Flagstaff, AZ – Earth Notes: Florence Merriam Bailey

In the Victorian era, most woman interested in nature enjoyed the great outdoors from a lawn chair, not astride a horse. But naturalist and writer Florence Merriam Bailey defied convention throughout her long and eventful life.

Born Florence Augusta Merriam in New York State in 1863, she was baby sister to C. Hart Merriam. He would become a renowned biologist and pioneer of the life zone concept and Florence's lifelong mentor.

As a young woman, Florence was horrified by the use of bird feathers on women's hats. Finding live birds far more interesting than dead ones, she wrote her first book: Birds Through an Opera Glass. Its title bespeaks the device she thought birdwatchers should use rather than the shotguns that were common at the time.

Battling tuberculosis, Florence made frequent trips west for the healthful dry air. On her brother's advice, she traveled in the summer of 1894 to the "San Francisco mountain country in Arizona." Here, she bought a horse and wandered delightedly in the forest. With brother Hart, she made her first trip to Grand Canyon by wagon.

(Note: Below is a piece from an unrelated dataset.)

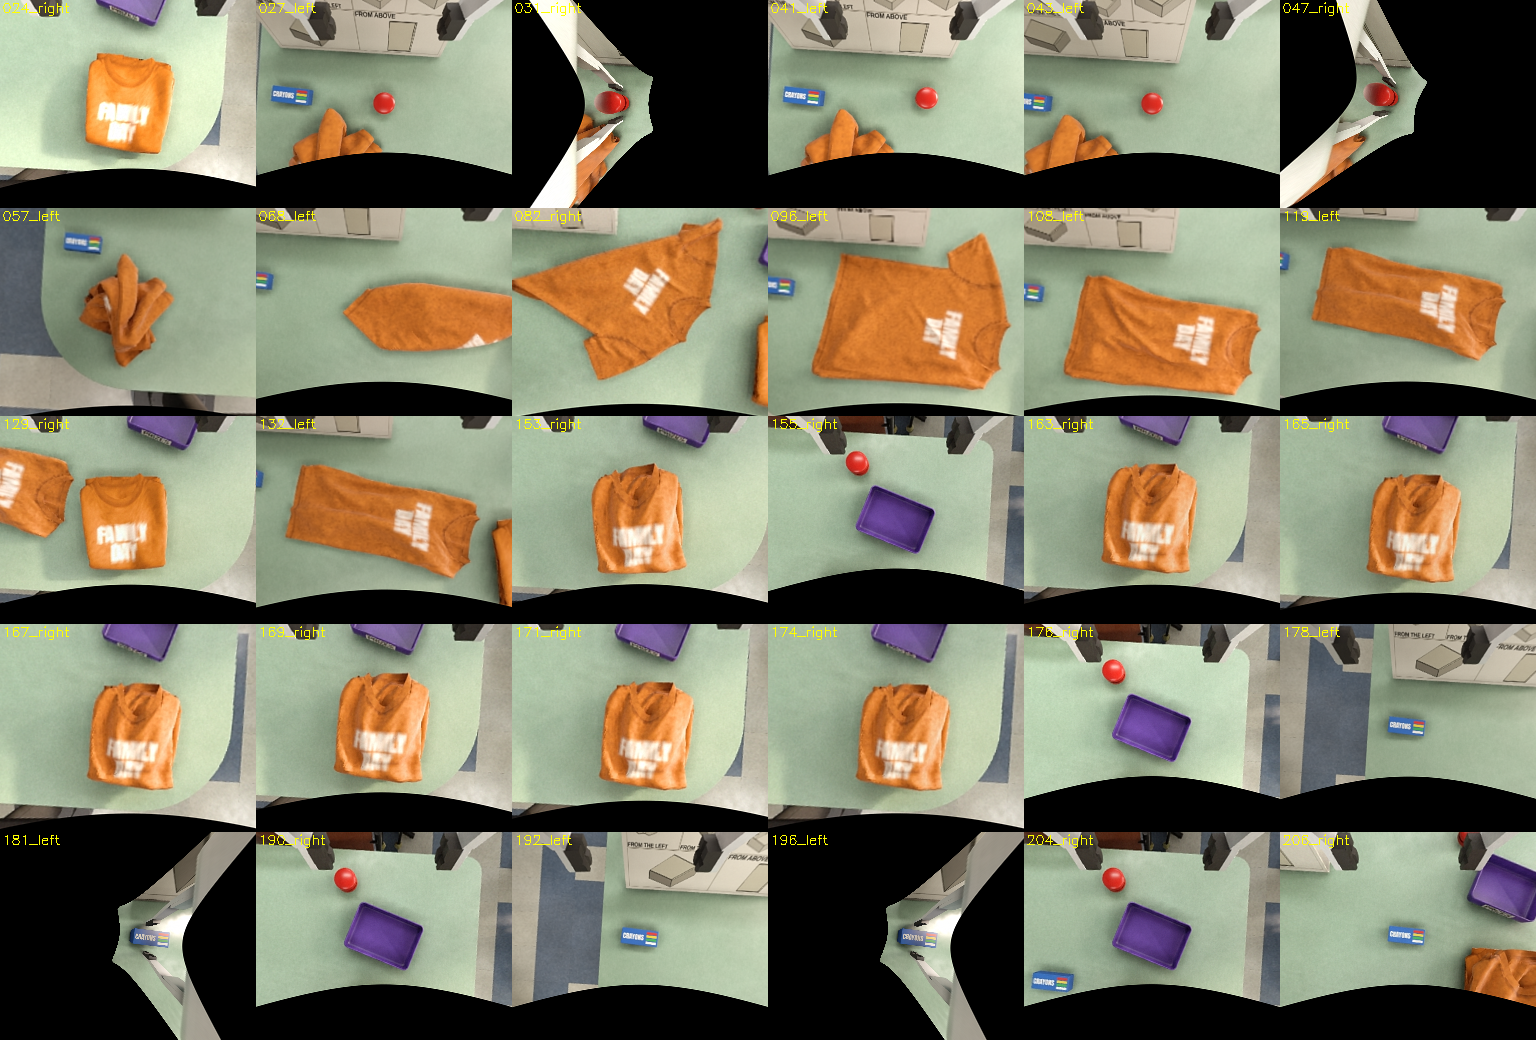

At age thirty-six, Florence married biologist Vernon Bailey, a colleague of her brother's and a man she'd known for years. The couple continued working into their elder years doing fieldwork in Grand Canyon.

From those halcyon days, this gentlewoman in 1939 published her last book, Among the Birds in Grand Canyon Country. She died in 1948, having left her mark as a dedicated conservationist unfazed by the dictates of her day.